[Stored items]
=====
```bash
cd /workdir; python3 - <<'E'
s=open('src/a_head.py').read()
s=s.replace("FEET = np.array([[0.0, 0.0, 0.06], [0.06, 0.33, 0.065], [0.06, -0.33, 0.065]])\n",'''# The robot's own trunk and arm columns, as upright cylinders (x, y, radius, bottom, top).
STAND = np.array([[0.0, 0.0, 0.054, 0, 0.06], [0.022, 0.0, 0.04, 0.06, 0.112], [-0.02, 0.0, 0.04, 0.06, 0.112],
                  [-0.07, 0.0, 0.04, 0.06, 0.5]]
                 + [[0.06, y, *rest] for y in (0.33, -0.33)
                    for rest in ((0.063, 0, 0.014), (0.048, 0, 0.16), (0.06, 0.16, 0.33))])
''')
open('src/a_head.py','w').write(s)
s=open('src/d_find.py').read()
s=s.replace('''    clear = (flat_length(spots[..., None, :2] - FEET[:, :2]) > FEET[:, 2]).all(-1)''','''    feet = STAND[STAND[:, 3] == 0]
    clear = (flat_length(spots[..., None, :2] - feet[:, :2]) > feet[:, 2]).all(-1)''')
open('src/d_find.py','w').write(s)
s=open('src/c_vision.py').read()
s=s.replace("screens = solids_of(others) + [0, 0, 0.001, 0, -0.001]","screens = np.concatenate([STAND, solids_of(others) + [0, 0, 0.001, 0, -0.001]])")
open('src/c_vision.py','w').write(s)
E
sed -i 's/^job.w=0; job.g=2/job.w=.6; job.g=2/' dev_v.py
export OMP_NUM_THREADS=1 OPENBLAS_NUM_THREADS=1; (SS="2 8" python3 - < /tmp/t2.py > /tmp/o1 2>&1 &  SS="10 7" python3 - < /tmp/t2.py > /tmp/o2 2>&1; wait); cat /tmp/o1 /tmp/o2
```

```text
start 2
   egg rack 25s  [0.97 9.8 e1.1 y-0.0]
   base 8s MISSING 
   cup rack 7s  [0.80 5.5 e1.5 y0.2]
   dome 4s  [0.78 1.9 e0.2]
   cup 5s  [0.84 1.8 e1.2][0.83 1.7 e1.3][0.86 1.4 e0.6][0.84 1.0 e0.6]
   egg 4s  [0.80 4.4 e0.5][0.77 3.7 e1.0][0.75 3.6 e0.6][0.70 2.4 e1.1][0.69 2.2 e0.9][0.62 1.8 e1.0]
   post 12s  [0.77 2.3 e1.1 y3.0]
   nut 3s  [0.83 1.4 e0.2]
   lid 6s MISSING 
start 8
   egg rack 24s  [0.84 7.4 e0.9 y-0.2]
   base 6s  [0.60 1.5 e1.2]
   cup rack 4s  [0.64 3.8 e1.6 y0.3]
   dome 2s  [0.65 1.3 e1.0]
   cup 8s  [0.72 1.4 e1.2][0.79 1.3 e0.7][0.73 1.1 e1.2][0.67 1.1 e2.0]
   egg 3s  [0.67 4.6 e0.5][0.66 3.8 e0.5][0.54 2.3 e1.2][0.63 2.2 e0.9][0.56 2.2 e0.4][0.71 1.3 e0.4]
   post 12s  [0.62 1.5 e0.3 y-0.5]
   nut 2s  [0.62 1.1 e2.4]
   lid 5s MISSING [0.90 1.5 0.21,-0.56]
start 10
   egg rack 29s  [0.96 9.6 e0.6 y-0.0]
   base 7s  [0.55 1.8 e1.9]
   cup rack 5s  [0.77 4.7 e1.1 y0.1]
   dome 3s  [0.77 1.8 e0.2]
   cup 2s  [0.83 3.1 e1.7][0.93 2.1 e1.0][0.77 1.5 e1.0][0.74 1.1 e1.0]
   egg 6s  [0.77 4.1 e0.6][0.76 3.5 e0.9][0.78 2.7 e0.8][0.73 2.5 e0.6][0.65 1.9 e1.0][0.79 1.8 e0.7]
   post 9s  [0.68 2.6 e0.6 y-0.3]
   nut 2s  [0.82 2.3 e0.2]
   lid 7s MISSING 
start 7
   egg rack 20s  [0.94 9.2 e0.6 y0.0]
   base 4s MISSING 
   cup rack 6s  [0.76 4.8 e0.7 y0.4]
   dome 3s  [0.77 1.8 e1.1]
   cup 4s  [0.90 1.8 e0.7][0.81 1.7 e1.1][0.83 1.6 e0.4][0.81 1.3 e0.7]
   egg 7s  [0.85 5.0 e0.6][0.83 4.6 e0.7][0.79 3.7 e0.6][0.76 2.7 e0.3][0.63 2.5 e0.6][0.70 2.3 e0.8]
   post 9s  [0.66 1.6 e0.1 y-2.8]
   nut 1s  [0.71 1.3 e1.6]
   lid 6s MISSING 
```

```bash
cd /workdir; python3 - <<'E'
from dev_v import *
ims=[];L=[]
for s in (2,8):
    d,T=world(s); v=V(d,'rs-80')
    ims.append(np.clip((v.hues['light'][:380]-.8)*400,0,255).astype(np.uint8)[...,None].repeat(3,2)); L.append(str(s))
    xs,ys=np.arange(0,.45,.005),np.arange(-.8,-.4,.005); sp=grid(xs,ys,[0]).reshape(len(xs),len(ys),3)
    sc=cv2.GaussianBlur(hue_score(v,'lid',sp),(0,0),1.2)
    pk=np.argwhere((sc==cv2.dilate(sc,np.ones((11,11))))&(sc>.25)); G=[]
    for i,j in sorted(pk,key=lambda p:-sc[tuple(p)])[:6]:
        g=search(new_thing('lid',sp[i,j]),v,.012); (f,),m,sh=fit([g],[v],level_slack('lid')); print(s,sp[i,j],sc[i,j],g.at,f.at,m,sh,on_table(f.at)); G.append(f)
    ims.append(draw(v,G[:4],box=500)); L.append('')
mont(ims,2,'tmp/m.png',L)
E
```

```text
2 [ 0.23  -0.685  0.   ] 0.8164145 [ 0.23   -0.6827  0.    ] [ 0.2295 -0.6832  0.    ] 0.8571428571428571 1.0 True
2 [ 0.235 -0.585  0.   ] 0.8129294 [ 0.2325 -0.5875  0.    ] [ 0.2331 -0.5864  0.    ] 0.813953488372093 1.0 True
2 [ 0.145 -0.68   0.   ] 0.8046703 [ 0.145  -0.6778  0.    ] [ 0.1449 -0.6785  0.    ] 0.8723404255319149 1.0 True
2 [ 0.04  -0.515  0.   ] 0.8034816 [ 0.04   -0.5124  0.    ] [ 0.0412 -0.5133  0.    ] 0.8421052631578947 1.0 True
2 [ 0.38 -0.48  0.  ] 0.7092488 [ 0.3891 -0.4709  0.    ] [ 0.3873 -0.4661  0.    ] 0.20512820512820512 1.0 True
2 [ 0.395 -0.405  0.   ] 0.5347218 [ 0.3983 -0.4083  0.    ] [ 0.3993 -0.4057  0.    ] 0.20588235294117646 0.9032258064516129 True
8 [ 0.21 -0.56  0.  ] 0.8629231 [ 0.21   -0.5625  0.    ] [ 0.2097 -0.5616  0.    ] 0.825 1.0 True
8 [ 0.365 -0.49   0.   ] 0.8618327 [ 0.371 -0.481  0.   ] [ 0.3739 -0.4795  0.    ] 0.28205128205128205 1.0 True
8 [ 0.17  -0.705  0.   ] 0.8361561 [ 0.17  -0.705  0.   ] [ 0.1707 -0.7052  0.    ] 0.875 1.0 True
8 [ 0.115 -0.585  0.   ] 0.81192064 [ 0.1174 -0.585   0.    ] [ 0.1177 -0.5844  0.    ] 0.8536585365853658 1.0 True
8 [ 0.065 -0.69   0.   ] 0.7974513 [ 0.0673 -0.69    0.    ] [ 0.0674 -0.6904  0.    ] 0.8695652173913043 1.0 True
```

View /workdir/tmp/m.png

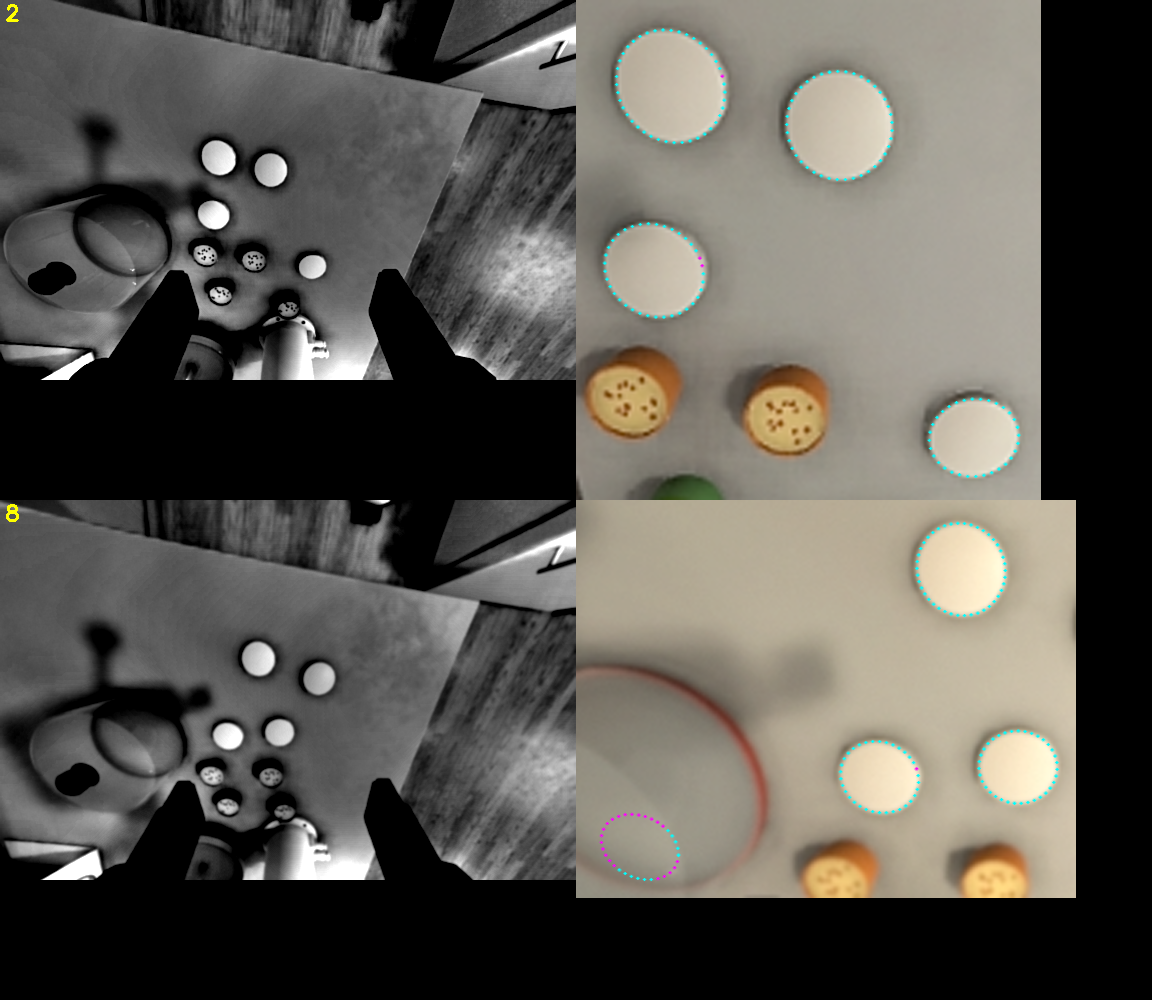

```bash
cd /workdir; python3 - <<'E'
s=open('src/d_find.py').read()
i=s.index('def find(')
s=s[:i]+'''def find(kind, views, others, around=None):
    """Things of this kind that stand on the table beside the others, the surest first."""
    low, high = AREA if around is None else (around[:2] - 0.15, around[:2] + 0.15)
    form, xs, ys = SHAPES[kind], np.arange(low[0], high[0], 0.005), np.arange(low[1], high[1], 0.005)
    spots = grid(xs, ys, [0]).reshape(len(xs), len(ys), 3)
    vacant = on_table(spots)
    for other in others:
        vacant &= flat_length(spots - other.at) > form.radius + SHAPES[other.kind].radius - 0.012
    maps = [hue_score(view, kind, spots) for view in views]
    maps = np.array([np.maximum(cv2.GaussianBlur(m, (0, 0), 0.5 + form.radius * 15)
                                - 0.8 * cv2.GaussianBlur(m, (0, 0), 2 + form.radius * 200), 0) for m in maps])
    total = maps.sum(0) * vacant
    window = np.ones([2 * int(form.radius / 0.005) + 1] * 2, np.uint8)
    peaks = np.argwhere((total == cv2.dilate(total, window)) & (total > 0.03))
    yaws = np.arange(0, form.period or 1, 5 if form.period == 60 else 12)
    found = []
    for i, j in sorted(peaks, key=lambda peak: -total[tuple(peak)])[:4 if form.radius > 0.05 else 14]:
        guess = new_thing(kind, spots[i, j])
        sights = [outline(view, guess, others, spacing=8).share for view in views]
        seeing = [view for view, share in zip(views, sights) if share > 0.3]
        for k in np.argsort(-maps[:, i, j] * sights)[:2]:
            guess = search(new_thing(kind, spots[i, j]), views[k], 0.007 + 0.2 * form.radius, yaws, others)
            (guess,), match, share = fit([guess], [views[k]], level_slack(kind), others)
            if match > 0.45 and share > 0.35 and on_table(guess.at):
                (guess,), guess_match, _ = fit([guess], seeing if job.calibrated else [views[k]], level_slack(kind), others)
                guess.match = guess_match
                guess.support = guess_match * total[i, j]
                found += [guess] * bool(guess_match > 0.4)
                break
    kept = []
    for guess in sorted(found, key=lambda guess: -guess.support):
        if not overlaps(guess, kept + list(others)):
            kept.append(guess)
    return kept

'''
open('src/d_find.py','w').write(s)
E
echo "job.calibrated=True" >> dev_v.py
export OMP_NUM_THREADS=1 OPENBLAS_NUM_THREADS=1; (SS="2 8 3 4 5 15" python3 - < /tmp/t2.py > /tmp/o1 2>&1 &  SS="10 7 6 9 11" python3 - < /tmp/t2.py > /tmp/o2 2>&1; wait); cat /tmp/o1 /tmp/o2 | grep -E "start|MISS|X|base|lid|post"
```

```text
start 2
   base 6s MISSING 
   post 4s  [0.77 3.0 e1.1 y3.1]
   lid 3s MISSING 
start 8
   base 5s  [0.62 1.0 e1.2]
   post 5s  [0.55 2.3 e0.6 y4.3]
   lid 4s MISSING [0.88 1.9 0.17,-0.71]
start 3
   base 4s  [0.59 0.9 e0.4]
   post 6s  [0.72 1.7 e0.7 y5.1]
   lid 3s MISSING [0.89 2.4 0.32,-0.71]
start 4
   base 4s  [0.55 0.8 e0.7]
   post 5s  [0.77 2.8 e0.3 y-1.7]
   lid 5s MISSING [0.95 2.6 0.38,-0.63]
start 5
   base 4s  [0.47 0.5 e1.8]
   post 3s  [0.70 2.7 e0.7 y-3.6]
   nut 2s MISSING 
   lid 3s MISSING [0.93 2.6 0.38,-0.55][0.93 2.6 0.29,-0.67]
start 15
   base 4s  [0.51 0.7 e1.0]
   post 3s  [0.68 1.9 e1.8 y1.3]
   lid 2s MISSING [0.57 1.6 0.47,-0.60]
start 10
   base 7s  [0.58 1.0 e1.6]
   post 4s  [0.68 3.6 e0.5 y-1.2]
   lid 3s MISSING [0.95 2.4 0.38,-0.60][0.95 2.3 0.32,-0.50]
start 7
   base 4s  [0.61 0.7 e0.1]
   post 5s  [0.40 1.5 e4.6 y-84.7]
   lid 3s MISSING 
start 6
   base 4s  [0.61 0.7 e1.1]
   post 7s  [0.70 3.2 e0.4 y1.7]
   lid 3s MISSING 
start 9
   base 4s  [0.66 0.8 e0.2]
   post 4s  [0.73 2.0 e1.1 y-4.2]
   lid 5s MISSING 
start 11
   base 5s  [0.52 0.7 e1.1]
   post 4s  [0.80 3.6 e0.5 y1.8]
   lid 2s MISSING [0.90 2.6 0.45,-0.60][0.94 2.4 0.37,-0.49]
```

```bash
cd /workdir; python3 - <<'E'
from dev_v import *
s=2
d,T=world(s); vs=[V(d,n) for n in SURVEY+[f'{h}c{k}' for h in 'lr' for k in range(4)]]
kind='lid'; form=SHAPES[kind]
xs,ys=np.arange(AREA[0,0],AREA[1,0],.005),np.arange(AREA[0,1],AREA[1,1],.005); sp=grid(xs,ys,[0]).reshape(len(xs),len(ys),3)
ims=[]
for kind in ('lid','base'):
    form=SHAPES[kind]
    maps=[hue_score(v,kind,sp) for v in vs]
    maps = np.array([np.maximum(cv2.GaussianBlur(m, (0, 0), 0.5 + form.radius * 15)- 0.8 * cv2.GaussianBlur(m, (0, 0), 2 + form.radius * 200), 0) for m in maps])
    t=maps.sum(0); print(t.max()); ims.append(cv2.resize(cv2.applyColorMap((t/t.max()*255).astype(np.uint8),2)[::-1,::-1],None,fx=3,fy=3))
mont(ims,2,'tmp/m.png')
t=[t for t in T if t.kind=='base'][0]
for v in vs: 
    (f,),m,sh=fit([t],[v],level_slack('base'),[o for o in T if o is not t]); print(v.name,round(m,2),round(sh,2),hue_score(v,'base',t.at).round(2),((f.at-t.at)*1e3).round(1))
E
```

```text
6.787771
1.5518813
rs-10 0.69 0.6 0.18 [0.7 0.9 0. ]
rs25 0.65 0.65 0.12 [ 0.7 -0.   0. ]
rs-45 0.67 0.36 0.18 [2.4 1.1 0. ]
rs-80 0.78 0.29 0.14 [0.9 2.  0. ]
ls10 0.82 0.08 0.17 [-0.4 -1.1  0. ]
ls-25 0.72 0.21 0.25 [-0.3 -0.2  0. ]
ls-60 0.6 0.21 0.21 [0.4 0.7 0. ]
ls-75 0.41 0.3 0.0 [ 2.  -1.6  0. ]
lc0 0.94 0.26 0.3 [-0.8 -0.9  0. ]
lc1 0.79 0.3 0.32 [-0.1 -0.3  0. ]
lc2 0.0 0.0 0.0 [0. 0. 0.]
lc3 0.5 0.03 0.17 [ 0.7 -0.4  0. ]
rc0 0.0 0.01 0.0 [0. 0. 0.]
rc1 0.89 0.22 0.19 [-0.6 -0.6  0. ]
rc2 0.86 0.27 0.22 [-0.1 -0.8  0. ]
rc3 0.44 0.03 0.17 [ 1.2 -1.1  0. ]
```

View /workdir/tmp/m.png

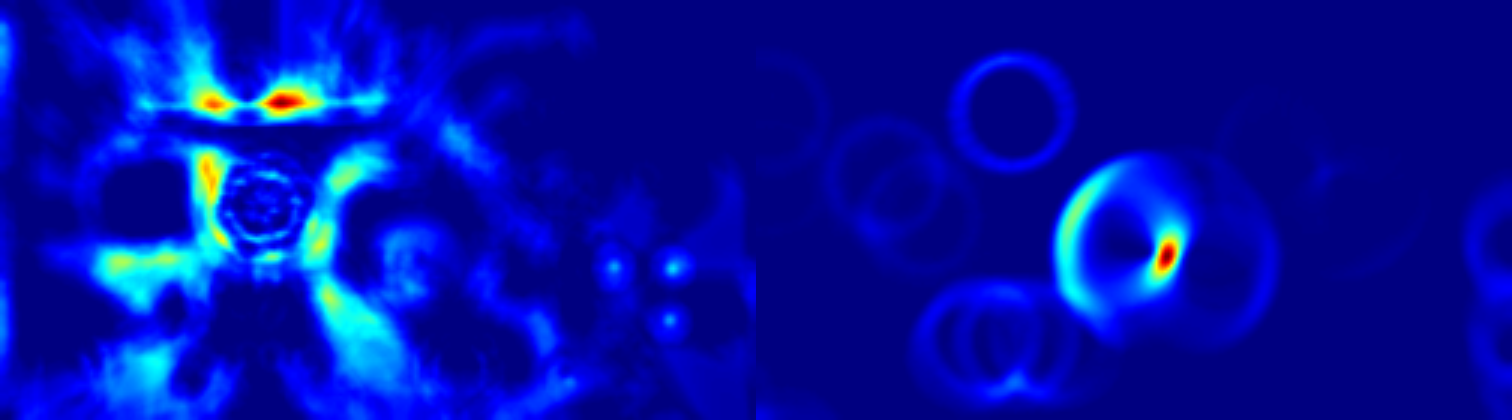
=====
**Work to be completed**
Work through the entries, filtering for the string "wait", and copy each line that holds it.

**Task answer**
export OMP_NUM_THREADS=1 OPENBLAS_NUM_THREADS=1; (SS="2 8" python3 - < /tmp/t2.py > /tmp/o1 2>&1 &  SS="10 7" python3 - < /tmp/t2.py > /tmp/o2 2>&1; wait); cat /tmp/o1 /tmp/o2
export OMP_NUM_THREADS=1 OPENBLAS_NUM_THREADS=1; (SS="2 8 3 4 5 15" python3 - < /tmp/t2.py > /tmp/o1 2>&1 &  SS="10 7 6 9 11" python3 - < /tmp/t2.py > /tmp/o2 2>&1; wait); cat /tmp/o1 /tmp/o2 | grep -E "start|MISS|X|base|lid|post"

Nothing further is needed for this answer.